MIKKELSEN ON HIS MIND
Casting was key, the director knowing so much was riding on the performances of the three main actors at the center of the political and romantic maelstrom. While he was open to seeing as many prospective actors as possible for both King Christian and Queen Caroline, by and large Arcel wanted one man to play the pivotal role of dynamic Dr. Struensee - Danish superstar Mads Mikkelsen.

'I wrote Dr. Struensee with Mads in mind,' says Arcel. 'But I didn't know him, which seems odd at this point in my career as I know so many of the bigger Danish actors. Mads was the one guy I didn't have a relationship with, so writing this character with him in mind was something of a risk.'

'I sent him the script first thing. We were so lucky in that he hadn't done a film in Denmark in five years and was looking for a good part and a good film to make back here. He called us immediately. There was no waiting time. No stalling. No ego. No negotiation. It was just a simple talk over the telephone and at the end of the conversation he agreed to play the part. I felt so blessed.'

BANKING ON UNKNOWNS
For King Christian and Queen Caroline, Arcel went in the complete opposite direction, risking the entire film on newcomers Følsgaard and Vikander. 'Mikkel and Alicia, they were complete unknowns,' he says matter-of-factly. 'Mikkel was in drama school. He'd never done anything before, so when I cast him I was quite nervous because while I knew he had the talent he'd never done anything like this so I didn't know if he'd be able to execute or bring the part off. But then he did such a fantastic job, and after the first day of shooting I knew for certain I had made the right choice casting him.
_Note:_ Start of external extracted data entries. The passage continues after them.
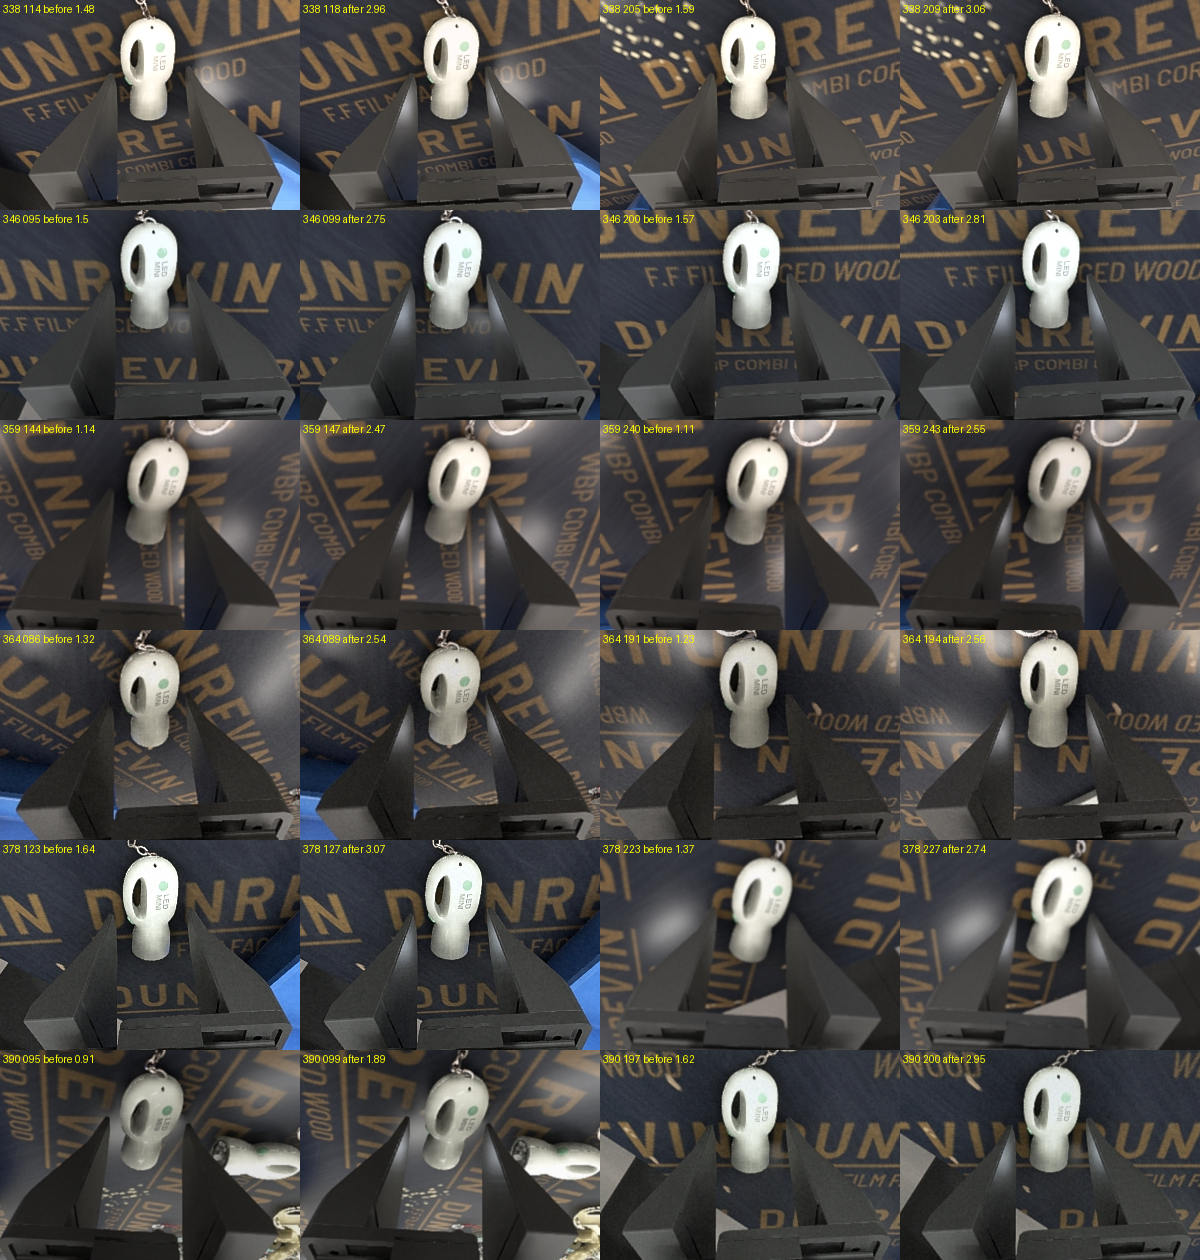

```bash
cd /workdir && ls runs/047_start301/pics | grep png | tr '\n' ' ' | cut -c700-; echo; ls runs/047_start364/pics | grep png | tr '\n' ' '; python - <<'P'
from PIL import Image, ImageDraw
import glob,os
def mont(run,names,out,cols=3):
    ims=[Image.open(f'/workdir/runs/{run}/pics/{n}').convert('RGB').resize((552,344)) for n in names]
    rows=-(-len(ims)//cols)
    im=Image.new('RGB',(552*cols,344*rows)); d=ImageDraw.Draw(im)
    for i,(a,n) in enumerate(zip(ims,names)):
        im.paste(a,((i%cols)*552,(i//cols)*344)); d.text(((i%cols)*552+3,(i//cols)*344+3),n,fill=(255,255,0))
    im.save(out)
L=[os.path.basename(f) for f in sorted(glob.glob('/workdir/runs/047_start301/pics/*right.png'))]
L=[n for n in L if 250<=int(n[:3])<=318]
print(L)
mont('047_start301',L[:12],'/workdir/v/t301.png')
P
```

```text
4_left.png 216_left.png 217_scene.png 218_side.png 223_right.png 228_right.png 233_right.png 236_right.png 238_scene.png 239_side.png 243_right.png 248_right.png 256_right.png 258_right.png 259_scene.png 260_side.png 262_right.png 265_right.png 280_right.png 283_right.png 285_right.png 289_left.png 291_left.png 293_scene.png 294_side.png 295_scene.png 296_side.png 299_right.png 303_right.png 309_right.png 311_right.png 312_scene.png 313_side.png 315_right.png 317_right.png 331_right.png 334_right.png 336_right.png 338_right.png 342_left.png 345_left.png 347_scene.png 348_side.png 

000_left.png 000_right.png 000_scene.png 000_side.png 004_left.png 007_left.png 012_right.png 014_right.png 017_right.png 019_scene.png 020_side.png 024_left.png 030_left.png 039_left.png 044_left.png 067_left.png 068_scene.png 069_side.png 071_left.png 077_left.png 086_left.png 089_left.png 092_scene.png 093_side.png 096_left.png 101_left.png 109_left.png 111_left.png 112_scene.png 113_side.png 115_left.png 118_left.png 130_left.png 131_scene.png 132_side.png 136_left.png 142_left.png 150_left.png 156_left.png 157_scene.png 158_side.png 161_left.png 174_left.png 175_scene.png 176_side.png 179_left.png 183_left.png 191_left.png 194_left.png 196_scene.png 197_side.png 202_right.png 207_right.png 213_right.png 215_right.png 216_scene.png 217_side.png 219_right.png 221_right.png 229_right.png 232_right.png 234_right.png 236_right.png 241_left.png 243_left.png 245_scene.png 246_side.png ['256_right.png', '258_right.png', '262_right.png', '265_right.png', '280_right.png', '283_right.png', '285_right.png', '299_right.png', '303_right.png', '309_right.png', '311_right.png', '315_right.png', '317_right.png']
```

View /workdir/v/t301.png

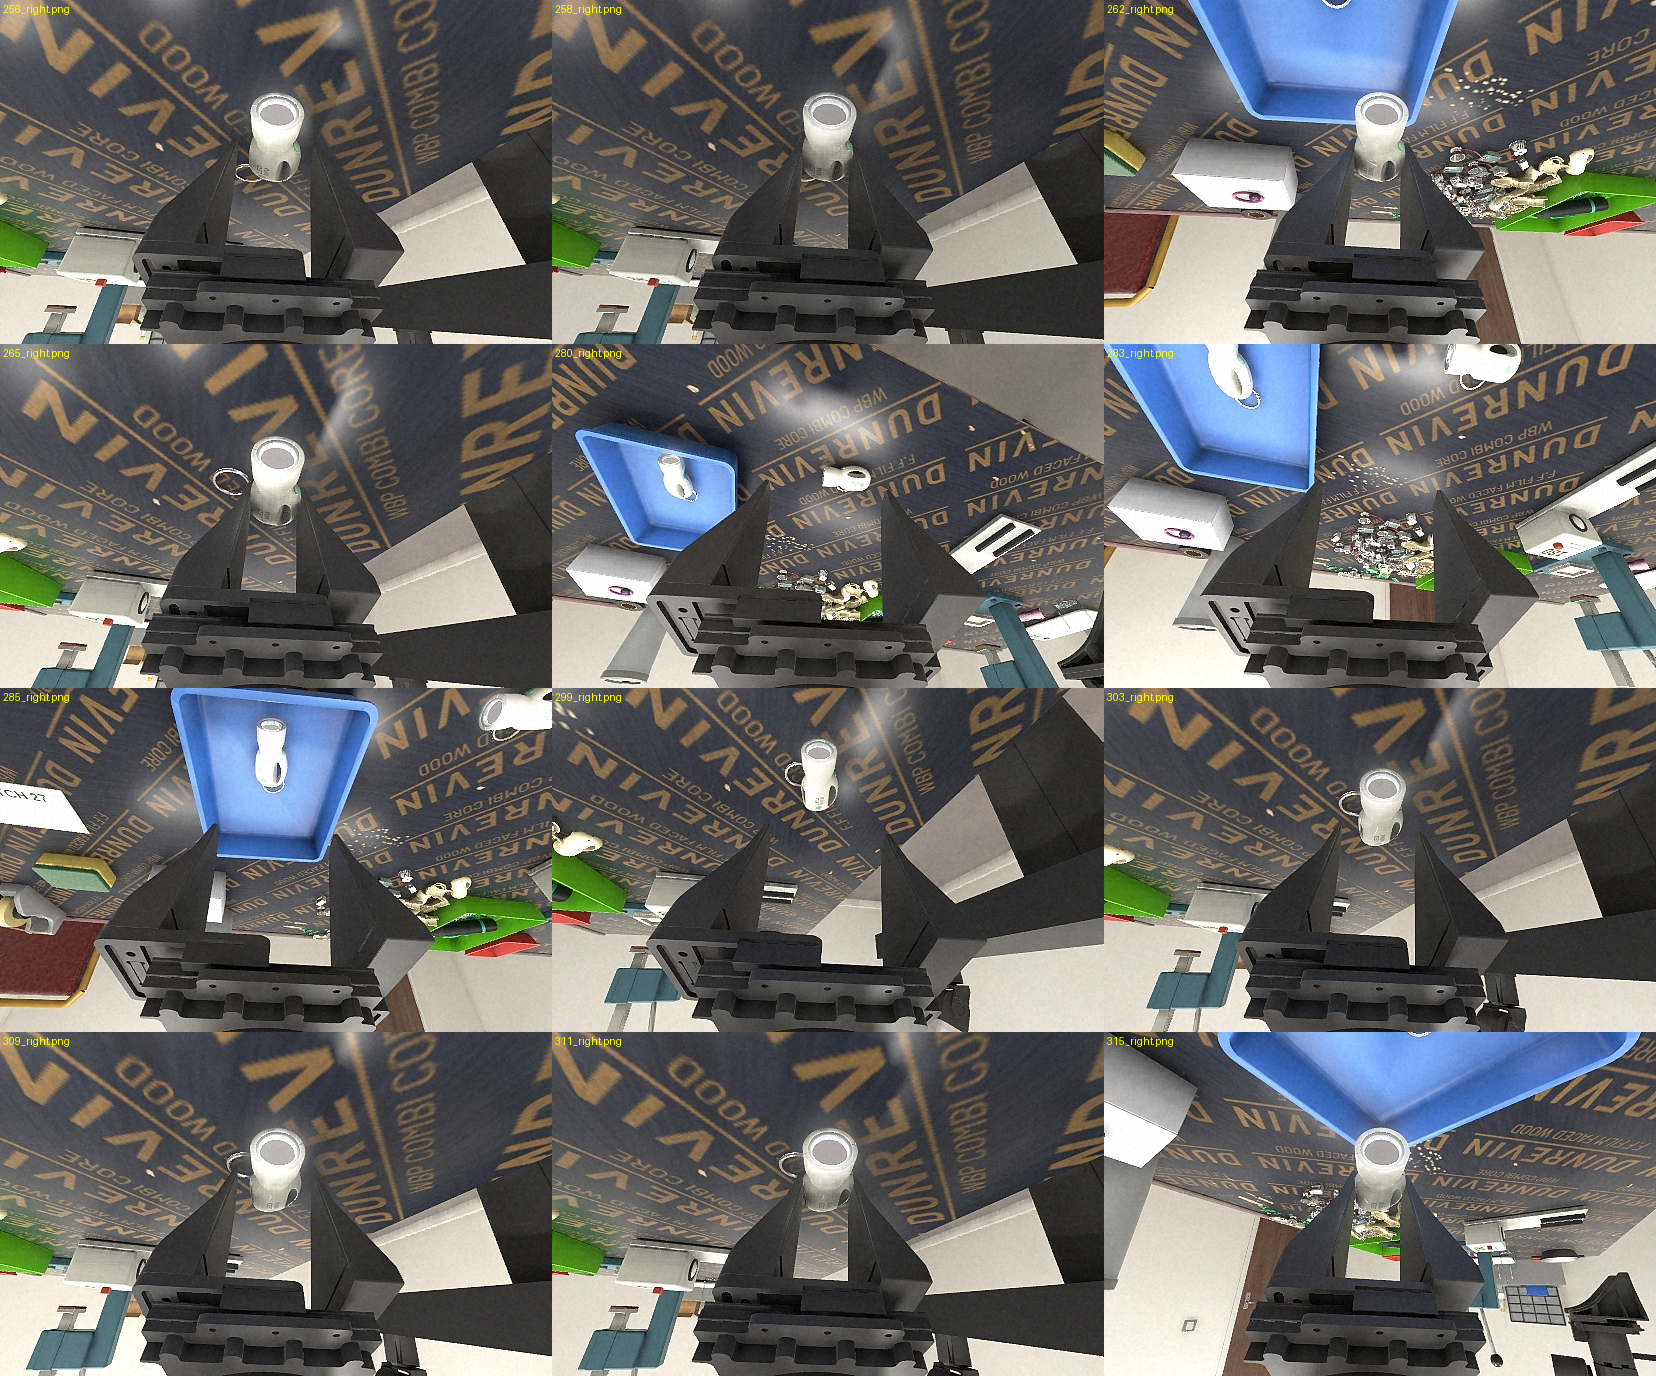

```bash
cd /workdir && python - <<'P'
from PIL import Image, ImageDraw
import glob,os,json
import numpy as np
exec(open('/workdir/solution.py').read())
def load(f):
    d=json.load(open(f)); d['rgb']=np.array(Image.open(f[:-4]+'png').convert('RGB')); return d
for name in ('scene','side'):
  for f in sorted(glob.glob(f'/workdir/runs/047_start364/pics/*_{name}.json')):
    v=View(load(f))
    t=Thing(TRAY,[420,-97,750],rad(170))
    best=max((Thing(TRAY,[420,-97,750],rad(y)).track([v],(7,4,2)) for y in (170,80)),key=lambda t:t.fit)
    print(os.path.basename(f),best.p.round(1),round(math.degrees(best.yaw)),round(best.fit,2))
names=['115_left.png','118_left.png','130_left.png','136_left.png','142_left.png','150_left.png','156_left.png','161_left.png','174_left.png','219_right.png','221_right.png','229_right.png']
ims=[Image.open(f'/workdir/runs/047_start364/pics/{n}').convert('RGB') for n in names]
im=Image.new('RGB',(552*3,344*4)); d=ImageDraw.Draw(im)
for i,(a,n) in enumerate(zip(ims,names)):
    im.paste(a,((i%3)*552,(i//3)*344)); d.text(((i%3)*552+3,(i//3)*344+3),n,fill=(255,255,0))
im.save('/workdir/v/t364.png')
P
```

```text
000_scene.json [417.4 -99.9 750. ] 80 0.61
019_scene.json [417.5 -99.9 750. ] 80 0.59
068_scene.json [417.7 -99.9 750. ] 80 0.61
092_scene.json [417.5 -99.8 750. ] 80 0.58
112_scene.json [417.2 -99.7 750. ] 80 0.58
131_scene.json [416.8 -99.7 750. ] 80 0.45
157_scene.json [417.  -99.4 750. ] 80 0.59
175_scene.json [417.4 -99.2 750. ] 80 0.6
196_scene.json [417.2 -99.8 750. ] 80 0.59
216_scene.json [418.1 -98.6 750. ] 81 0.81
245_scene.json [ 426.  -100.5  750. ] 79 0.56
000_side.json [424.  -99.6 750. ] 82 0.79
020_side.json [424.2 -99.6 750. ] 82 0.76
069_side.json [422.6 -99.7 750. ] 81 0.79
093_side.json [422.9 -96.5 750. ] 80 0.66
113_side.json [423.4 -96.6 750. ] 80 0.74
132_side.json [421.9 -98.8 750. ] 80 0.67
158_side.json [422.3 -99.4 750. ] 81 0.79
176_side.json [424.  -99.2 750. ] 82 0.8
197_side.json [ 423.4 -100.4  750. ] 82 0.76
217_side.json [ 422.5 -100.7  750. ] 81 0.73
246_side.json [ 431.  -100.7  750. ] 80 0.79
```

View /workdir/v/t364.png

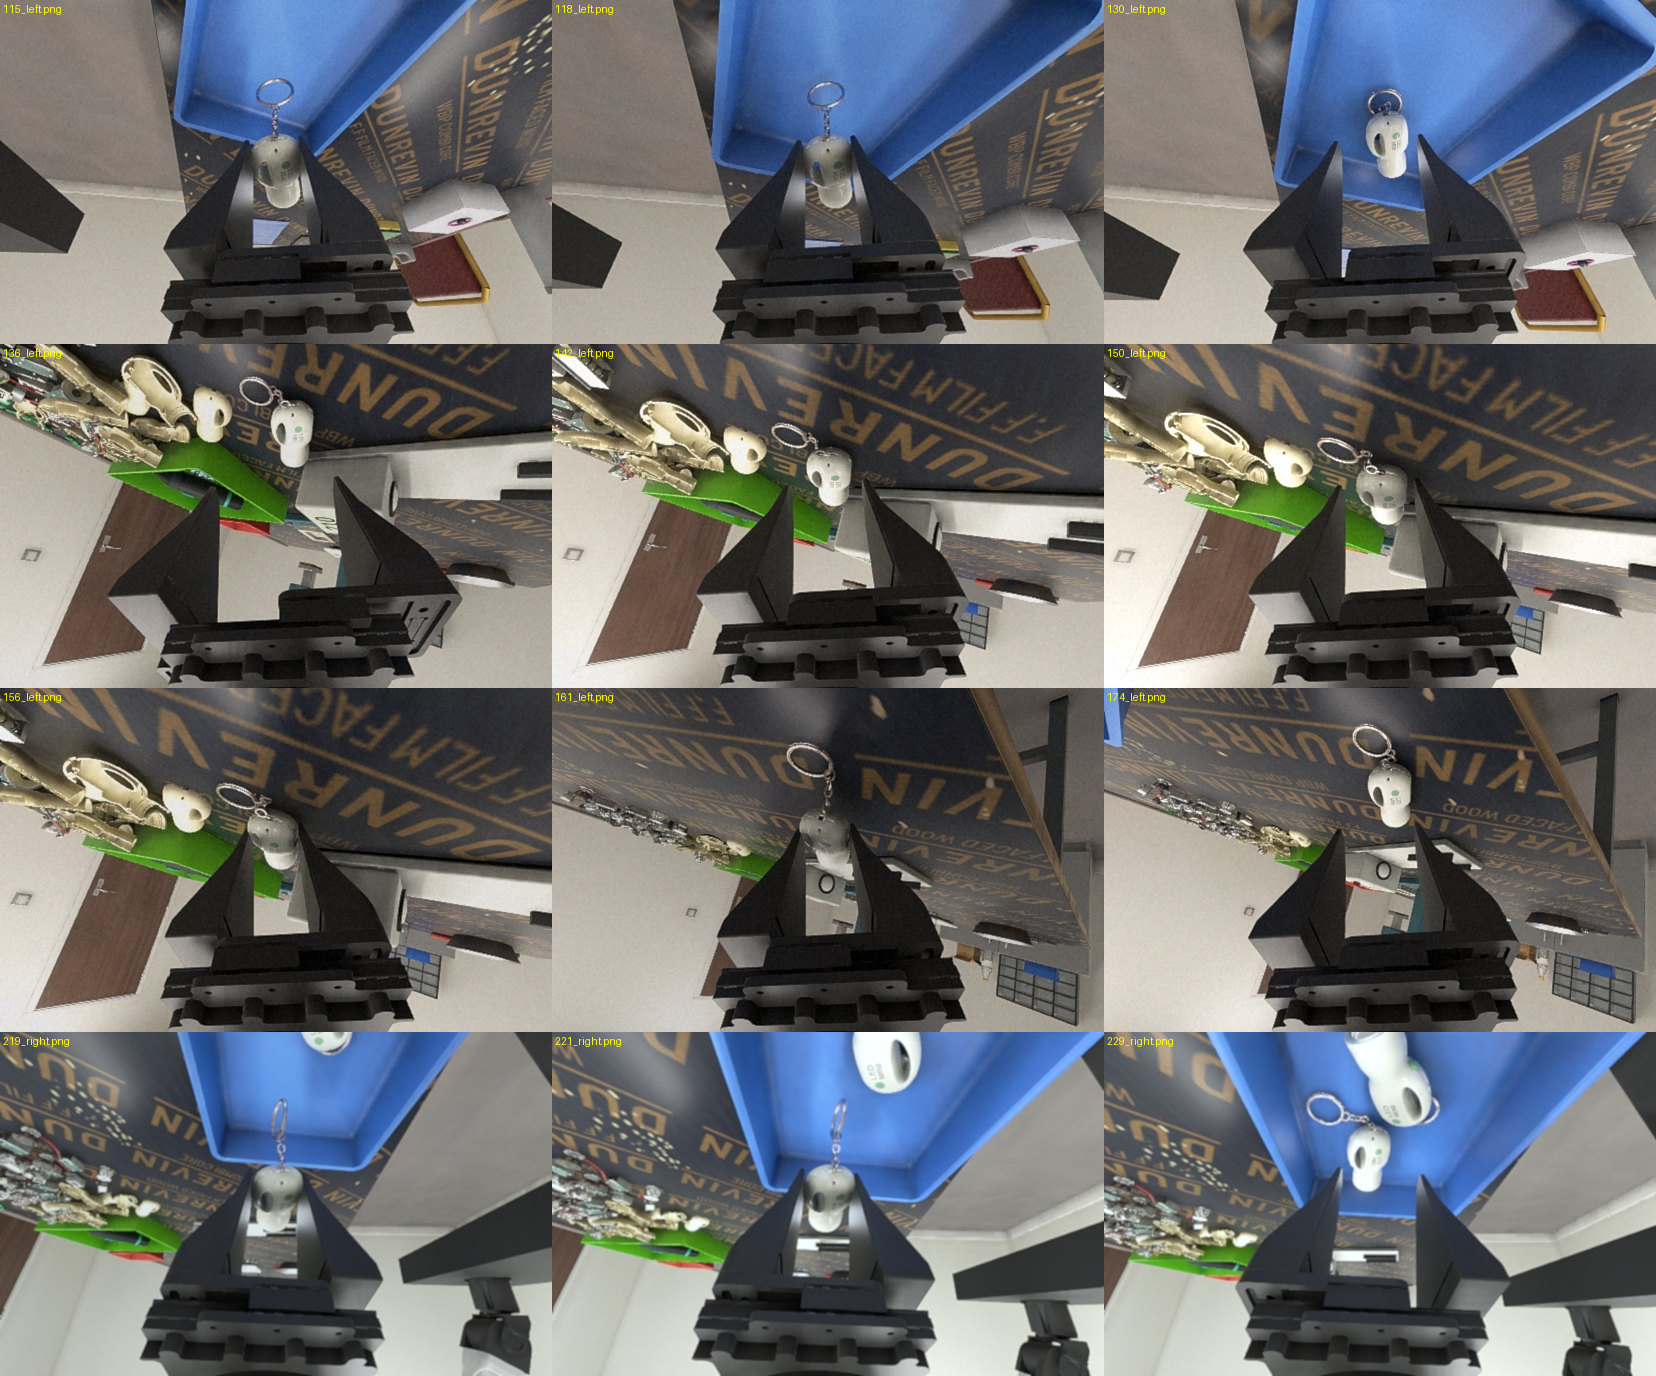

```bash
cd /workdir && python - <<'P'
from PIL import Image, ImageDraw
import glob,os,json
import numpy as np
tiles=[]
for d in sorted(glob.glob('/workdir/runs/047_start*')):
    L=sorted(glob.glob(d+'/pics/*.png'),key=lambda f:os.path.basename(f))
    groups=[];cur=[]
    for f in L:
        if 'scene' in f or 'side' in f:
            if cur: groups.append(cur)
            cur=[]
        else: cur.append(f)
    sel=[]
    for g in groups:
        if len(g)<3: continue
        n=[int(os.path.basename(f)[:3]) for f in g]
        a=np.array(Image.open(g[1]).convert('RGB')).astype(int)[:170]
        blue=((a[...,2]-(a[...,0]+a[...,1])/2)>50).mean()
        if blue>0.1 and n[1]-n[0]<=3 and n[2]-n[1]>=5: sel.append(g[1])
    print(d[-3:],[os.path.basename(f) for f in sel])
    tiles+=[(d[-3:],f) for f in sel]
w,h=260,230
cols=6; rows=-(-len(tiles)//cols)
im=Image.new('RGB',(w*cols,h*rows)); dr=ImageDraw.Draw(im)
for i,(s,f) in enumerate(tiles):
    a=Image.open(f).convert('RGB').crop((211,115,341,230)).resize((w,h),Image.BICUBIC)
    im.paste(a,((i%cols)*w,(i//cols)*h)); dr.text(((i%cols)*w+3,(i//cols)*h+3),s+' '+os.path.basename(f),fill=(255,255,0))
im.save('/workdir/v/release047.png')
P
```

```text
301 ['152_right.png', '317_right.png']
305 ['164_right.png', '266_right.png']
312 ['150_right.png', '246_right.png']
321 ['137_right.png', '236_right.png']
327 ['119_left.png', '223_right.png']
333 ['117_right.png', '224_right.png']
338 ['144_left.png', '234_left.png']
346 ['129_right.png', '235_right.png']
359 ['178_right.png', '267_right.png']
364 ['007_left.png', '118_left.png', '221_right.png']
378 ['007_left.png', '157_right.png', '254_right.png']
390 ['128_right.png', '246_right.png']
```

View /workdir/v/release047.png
'With Alicia, we were looking at a few famous actresses but couldn't find anyone we thought fit the part. We went to Sweden, our neighbor country, and, again, she was just a complete unknown. She'd done this small, independent film in Sweden and we saw that and thought, Wow, she's good, we should take a look at her, and from the moment she walked in the door we were just captivated.

'But the danger of casting her was that she didn't speak Danish,' Arcel recounts with another laugh. 'She had to take three intensive months of lessons to learn the language so she could play the part. The producers were so scared, but I just knew we were making the right decisions. From the first moment we walked onto the set and I saw the three of them together I knew we had just the right extraordinary mix. I was euphoric. The way they worked together, the three of them, I always felt I was really lucky. It was a true collaboration. I feel like they ended up bringing out the best in one another.'

SURPRISED BY SUCCESS
As for the reactions, both from critics and audiences at home in Denmark as well as around the globe, the director stands something close to astonished. 'I don't quite believe everything that's going on,' states Arcel. 'The response has been extraordinary. I always hoped [the film] would play well in Denmark, but I never knew it would travel so well. I didn't know it would end up playing in so many countries. I did not know it would play in the U.S. Now we're being submitted as our country's representative for the Academy Award and I don't have any idea what to say or how to feel.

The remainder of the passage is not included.